Психиатр, суровая тетка с военной выправкой, которую не могла скрыть растянутая форма колонии, не останавливала этот процесс, даже когда он превращался в откровенную травлю. Аларья впадала в истерику или зажимала уши, чтоб не слышать голосов. Ее уводили, выдавали успокоительное, а на следующий день на собеседовании со своим ведущим психиатром заставляли просмотреть запись сеанса.
— Ты понимаешь, что сама противопоставляешь себя группе?
— Нет, — говорила Аларья, прекрасно понимая, что врет уже не себе, а врачу. — Они просто меня ненавидят…
Индивидуально она занималась с другим психиатром. По правилам колонии индивидуальную и групповую терапию вели разные специалисты. Кто из них хуже, Аларья толком не знала.

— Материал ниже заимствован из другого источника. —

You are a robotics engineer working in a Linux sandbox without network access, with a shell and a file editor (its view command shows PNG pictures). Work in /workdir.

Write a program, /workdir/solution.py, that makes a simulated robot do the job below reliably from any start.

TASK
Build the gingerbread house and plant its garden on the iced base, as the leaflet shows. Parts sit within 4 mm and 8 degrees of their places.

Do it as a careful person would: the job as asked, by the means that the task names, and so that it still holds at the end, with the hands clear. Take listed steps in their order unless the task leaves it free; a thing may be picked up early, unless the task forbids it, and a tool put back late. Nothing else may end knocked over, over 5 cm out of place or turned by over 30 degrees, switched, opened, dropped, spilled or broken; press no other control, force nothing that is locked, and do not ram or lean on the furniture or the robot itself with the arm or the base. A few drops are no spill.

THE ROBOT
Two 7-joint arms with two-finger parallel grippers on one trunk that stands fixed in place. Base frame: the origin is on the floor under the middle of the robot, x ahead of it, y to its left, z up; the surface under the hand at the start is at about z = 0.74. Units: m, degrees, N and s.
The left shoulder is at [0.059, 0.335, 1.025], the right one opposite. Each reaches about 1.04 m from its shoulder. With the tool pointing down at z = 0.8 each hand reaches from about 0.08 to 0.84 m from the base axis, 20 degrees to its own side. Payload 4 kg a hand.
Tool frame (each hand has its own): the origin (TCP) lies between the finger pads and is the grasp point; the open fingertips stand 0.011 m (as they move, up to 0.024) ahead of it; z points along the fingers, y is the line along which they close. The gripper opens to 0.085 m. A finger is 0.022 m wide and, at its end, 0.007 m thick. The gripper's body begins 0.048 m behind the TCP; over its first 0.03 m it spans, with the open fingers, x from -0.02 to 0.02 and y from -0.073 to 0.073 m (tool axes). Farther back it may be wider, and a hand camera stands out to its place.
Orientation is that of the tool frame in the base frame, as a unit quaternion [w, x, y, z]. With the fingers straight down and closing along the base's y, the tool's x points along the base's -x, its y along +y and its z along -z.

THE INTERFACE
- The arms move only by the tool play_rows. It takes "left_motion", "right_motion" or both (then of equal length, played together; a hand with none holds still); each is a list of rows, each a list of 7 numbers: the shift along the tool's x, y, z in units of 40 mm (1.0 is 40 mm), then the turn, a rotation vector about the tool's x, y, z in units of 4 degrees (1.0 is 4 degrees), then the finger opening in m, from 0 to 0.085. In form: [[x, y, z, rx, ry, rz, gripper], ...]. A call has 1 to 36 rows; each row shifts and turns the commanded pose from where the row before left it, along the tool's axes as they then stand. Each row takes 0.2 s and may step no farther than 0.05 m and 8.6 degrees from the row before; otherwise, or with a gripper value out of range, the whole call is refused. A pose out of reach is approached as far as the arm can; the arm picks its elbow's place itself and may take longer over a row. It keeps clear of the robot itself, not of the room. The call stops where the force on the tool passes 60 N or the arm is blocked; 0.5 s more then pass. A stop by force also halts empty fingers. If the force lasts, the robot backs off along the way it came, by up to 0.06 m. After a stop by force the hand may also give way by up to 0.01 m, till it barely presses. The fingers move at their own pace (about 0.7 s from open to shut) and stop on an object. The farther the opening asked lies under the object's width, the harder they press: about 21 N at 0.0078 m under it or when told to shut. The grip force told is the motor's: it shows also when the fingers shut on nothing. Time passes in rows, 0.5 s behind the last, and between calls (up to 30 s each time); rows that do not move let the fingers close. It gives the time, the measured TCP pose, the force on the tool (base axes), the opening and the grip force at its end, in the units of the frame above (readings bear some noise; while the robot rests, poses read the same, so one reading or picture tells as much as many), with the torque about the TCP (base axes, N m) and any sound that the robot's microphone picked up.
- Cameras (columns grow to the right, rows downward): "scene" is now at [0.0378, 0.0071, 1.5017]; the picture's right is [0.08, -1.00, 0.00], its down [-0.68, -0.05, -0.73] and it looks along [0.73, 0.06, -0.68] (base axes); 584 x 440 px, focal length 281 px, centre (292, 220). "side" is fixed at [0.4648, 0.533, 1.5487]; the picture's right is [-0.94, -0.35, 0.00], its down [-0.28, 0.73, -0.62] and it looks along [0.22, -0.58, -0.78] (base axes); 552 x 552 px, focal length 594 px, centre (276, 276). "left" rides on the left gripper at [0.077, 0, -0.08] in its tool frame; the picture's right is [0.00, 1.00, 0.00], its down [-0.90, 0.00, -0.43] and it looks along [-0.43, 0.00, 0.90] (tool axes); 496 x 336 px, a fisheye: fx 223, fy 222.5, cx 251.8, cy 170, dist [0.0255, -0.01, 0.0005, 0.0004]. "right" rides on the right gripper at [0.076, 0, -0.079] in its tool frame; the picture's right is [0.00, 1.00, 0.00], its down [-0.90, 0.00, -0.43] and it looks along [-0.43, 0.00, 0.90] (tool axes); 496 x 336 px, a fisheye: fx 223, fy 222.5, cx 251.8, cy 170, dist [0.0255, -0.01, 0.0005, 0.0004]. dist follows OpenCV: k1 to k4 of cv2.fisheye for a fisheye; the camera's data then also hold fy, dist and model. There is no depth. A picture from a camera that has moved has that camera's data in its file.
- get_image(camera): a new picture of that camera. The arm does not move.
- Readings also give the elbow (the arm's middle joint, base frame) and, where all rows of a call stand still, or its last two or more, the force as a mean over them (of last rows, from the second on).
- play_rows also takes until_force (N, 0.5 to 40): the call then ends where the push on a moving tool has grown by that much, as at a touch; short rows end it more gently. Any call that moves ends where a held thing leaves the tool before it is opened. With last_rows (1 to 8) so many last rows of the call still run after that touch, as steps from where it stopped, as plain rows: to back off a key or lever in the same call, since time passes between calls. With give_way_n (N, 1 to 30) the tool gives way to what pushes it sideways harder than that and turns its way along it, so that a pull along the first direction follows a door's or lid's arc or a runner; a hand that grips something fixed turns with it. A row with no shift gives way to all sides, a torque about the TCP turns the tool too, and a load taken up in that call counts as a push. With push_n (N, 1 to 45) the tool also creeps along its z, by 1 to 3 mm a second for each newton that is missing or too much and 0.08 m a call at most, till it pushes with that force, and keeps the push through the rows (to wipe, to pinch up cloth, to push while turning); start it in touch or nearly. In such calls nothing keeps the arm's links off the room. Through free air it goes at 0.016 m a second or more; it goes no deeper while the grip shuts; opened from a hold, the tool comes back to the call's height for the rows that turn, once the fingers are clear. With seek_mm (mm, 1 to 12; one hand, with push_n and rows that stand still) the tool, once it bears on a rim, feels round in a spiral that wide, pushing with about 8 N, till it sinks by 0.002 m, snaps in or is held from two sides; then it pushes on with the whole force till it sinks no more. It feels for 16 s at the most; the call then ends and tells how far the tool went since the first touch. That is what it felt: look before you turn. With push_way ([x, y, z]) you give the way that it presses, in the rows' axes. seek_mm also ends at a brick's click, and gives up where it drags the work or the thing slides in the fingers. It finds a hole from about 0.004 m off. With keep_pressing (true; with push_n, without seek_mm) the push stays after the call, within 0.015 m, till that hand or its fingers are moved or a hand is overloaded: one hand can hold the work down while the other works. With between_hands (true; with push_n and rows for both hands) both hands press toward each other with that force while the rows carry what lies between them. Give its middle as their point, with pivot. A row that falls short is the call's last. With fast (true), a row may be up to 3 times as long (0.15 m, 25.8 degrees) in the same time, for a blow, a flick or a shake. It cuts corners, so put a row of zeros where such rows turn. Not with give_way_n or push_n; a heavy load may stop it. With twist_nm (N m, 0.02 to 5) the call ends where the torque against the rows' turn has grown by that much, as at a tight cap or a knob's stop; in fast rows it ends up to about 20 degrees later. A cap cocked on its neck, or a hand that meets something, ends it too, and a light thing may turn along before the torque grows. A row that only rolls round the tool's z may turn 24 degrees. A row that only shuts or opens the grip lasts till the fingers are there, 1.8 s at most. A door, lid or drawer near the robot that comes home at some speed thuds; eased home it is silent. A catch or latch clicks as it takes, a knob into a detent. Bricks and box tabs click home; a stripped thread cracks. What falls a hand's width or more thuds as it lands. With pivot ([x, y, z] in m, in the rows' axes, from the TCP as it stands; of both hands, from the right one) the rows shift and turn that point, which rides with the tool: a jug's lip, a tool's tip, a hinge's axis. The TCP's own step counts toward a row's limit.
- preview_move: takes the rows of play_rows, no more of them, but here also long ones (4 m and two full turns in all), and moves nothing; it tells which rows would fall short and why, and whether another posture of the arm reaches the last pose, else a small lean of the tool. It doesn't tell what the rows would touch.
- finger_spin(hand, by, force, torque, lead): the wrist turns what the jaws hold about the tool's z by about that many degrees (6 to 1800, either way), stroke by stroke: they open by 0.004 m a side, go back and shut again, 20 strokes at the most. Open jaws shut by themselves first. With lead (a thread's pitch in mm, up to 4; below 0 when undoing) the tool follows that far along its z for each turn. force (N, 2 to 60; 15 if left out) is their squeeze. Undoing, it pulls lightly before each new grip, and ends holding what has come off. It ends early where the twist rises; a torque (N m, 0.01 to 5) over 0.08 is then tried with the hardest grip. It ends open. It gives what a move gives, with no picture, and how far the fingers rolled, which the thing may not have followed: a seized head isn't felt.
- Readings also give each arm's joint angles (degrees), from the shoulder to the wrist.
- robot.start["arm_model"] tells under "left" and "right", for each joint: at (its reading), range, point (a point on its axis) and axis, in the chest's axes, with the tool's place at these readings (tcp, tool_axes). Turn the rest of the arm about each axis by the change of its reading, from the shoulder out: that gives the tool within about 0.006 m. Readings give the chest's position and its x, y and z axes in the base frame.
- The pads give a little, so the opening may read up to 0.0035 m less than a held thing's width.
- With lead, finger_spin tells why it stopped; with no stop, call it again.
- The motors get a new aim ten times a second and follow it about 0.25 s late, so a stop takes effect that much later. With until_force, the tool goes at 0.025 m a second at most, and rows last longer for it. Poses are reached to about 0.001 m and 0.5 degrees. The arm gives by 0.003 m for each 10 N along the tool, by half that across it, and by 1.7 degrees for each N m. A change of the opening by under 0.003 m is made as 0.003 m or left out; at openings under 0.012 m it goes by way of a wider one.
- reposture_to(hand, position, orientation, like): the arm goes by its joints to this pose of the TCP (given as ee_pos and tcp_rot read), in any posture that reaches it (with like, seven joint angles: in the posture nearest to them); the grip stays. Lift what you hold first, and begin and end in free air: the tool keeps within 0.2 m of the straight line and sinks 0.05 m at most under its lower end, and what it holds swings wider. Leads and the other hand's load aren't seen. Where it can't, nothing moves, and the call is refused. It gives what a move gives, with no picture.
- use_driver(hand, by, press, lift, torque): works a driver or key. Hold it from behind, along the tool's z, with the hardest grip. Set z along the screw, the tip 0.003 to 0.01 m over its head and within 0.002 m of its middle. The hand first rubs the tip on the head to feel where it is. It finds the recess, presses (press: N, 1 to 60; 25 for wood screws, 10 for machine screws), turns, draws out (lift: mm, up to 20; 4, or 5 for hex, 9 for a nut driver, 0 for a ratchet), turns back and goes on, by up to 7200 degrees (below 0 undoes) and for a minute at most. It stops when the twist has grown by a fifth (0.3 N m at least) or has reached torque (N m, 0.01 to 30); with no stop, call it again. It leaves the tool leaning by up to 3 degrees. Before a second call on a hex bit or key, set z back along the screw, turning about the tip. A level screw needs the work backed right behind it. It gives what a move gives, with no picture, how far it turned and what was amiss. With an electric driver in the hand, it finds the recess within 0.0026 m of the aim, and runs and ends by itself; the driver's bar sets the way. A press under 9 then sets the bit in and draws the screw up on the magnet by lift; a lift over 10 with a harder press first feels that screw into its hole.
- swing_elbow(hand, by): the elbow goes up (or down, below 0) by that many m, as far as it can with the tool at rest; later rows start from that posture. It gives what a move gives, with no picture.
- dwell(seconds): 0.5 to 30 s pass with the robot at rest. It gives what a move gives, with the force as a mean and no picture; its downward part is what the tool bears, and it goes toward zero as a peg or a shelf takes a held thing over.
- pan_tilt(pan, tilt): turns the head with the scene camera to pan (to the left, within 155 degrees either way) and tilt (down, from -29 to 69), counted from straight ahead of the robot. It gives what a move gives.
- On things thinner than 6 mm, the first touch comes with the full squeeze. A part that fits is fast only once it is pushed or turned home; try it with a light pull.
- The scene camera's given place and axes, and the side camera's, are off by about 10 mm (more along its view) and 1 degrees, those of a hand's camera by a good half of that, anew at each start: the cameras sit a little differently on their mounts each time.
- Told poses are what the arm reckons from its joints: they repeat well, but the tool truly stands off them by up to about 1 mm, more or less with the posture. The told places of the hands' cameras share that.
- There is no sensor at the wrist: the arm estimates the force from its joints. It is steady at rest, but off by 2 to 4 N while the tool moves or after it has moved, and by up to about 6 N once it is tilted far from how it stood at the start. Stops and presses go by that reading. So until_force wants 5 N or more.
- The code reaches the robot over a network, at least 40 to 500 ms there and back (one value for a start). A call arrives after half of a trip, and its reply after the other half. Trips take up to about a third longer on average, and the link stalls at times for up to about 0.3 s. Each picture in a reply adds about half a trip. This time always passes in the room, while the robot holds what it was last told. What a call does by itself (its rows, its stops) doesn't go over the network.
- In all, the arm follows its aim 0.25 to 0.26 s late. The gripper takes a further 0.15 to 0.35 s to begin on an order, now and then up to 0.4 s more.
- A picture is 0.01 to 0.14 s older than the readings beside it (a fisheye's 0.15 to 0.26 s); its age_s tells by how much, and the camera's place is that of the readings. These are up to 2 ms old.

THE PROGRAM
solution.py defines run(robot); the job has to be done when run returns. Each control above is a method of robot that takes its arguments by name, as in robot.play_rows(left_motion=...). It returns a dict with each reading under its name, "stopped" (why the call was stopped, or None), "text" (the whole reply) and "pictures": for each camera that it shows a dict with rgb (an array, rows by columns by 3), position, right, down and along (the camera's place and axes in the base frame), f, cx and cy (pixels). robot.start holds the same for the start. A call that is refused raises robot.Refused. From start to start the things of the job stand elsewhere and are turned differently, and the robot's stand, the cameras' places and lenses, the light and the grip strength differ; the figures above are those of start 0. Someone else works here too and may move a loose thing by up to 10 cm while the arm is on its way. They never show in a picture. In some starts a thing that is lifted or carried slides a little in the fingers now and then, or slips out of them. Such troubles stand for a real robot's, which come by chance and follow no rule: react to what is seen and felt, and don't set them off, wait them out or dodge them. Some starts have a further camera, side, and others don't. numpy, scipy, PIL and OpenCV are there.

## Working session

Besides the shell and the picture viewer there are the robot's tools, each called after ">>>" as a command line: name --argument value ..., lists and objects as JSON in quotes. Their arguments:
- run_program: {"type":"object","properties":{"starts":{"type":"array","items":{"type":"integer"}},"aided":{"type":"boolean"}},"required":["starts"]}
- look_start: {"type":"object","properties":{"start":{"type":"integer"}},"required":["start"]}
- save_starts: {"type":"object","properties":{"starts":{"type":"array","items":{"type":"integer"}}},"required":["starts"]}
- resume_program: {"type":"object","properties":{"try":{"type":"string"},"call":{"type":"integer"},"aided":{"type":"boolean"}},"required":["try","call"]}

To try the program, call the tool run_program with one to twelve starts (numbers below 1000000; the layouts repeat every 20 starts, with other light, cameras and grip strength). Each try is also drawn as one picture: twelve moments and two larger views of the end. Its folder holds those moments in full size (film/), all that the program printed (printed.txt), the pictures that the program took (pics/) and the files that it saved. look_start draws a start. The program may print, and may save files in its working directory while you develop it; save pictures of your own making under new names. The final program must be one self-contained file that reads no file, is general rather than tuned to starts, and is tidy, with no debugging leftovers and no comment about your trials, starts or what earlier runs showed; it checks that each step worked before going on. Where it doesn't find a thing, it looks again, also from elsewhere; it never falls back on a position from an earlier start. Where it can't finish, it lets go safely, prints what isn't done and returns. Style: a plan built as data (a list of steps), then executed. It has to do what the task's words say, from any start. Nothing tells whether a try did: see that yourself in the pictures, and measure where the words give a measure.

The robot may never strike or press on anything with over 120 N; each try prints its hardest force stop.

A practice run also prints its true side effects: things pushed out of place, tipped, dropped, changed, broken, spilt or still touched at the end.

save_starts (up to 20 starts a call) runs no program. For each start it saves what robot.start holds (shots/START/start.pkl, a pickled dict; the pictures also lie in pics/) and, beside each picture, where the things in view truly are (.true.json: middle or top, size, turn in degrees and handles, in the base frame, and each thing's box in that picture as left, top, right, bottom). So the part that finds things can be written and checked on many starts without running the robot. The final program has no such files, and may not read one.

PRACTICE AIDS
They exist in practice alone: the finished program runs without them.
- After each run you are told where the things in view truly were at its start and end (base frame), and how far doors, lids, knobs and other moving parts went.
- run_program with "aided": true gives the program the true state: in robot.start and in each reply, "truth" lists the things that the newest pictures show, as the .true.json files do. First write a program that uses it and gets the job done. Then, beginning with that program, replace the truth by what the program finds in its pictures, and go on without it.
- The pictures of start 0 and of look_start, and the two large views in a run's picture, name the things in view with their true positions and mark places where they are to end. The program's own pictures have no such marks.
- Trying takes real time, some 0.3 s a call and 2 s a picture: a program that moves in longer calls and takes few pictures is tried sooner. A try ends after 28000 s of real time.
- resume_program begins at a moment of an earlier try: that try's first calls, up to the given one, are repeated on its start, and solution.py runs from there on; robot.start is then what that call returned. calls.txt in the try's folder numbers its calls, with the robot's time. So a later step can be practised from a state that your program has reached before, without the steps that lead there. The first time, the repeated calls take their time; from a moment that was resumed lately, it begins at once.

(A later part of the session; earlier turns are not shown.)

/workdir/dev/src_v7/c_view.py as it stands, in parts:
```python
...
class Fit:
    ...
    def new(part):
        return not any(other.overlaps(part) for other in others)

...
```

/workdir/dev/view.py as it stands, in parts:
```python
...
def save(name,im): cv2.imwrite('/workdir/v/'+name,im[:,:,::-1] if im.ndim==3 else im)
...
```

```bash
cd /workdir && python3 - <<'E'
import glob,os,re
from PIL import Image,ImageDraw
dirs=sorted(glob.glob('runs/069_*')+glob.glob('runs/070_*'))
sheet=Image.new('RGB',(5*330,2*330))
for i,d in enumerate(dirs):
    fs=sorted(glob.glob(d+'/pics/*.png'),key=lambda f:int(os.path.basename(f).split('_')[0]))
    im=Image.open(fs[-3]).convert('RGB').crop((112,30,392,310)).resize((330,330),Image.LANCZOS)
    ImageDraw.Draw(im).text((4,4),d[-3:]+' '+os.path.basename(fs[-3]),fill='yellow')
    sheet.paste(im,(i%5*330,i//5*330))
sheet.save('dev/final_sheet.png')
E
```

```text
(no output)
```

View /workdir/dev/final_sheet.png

Армейская тетка, кажется, наслаждалась, натравливая на нее группу. «Индивидуал», слегка манерный и чудом ухитрившийся сохранить столичный лоск даже здесь мужчина чуть старше тридцати, с удовольствием вбивал в Аларью мысль о том, что она сама виновата во всем, что с ней происходит.
Он называл это «воспитанием ответственности»; Аларья считала такое воспитание реализацией собственных нездоровых задатков.

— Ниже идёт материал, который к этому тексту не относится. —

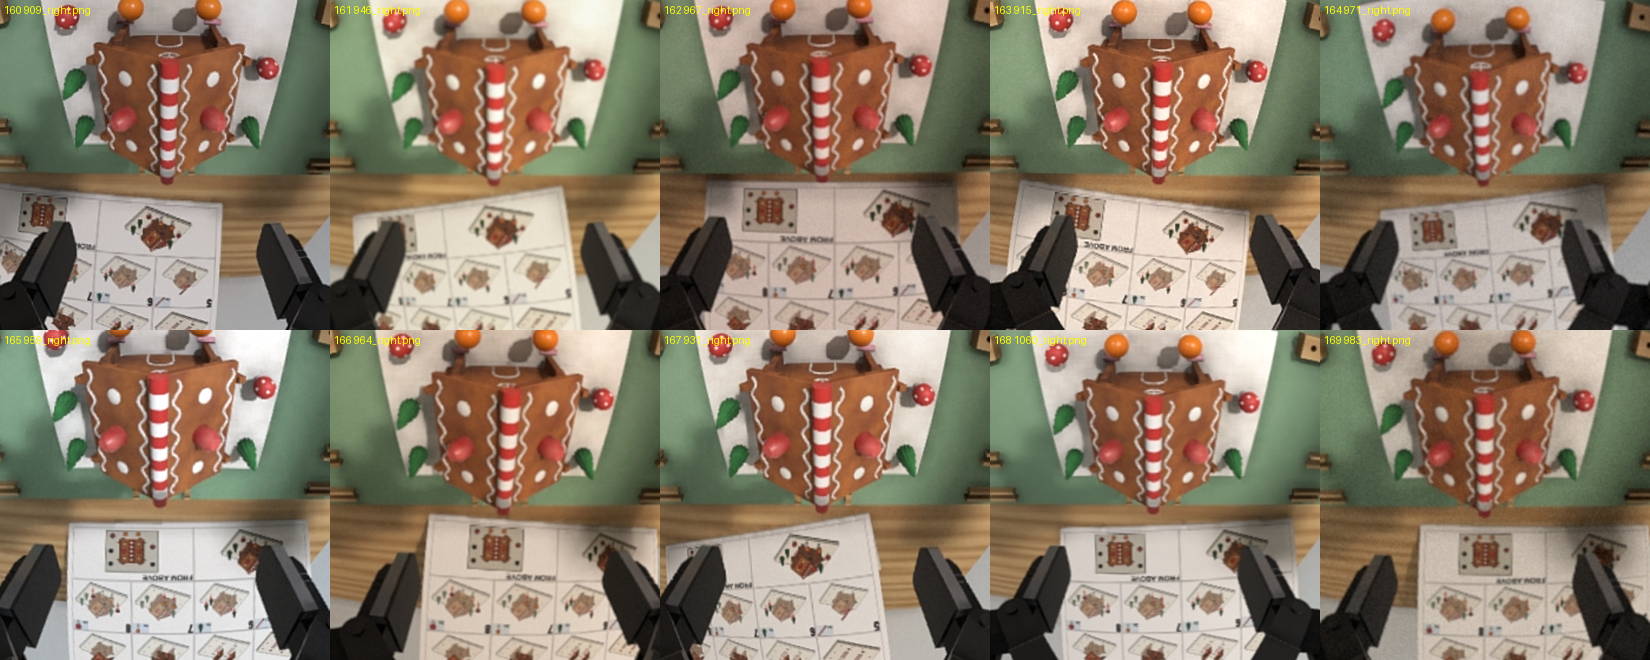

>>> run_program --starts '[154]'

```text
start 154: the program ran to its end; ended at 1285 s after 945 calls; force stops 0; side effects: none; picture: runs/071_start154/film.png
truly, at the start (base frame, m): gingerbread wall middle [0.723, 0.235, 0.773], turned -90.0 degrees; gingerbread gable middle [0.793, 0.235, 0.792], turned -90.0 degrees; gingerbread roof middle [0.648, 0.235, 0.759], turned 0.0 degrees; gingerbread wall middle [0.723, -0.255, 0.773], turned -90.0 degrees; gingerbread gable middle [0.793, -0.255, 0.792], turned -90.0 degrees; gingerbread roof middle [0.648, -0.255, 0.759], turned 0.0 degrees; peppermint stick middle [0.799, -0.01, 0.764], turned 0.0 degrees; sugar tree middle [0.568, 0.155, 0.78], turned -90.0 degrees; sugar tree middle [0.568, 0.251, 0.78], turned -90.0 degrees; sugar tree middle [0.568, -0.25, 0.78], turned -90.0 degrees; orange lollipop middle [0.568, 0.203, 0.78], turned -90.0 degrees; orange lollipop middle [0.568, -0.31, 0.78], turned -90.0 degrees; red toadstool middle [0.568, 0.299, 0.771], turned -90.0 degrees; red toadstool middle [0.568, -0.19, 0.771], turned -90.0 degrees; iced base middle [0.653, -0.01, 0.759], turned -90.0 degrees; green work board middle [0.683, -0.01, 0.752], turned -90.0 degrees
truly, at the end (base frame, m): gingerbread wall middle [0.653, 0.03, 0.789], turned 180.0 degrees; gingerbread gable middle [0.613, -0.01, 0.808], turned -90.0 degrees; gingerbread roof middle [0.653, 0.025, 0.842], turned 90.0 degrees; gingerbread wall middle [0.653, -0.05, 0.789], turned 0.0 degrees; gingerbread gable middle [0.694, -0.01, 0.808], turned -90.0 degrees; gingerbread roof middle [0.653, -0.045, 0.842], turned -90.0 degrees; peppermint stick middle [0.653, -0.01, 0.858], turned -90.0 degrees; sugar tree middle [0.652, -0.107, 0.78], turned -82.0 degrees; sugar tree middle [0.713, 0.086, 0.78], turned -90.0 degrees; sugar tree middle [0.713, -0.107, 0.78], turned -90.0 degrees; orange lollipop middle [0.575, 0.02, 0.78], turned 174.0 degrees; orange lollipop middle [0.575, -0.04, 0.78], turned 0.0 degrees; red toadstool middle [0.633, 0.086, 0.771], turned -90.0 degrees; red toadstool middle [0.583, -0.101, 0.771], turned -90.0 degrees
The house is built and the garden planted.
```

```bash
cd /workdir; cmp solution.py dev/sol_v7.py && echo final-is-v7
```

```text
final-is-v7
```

— Скажи, тебе самой часто доводилось кого-то «просто» ненавидеть? Без причин?
— Да, — подумав, отвечала Аларья. — Перечислить?
— Нет, не нужно. Ты понимаешь, что переносишь свою собственную манеру испытывать необоснованные негативные эмоции на других?
От вопросов, начинавшихся со слов «ты понимаешь, что…», Аларье хотелось биться головой о столешницу. Она не понимала. Тем более что скажи она «нет, не приходилось», доктор Константин ответил бы «а тогда почему ты думаешь, что они так делают?». Все его аргументы девушка за три месяца выучила наизусть и окончательно перестала понимать, какой смысл в долгих беседах на одну и ту же тему.
— Как ты оцениваешь нашу работу? — в очередной раз спросил Константин. — Только искренне, спонтанно…
От слова «спонтанно» Аларью трясло точно так же, как и от вопроса про понимание.
— Искренне? Хорошо. Я думаю, что вы, доктор, не профессионал, а просто неудачник, которого не взяли на нормальную работу. Вот вы тут и кипятите нам мозги, зарплату отрабатываете. Чтоб и отсюда не выгнали.
Константин выслушал сентенцию с привычной полуулыбкой, но Аларье вдруг показалось, что на этот раз она сумела его задеть. Что-то почти неуловимое промелькнуло в глазах. Обида? Раздражение?
Он молча встал из-за стола, открыл сейф и достал оттуда пачку документов, выложил перед Аларьей.
— Что это? — спросила она, с недоумением глядя на россыпь листов цветного пластика, несгораемого и несминаемого. На каждом блестели голографические печати.
— Мой диплом. Мой аттестат с курсов повышения квалификации. Свидетельство о прохождении курса по работе с химически зависимыми. Свидетельство о…
— А на что мне-то все эти документы?
— Ты назвала меня непрофессионалом. Вот, я показываю тебе свои дипломы…
Аларья заржала в голос, наслаждаясь явной и недвусмысленной победой.
— Это последний аргумент современной психиатрии? Кучка пластика? А я-то, наивная, думала, что профессионализм — в результатах, а не в дипломах!
Константин ретировался из кабинета, не закончив сеанс, и больше Аларья его не видела. Теперь она проходила психотерапию у другого врача.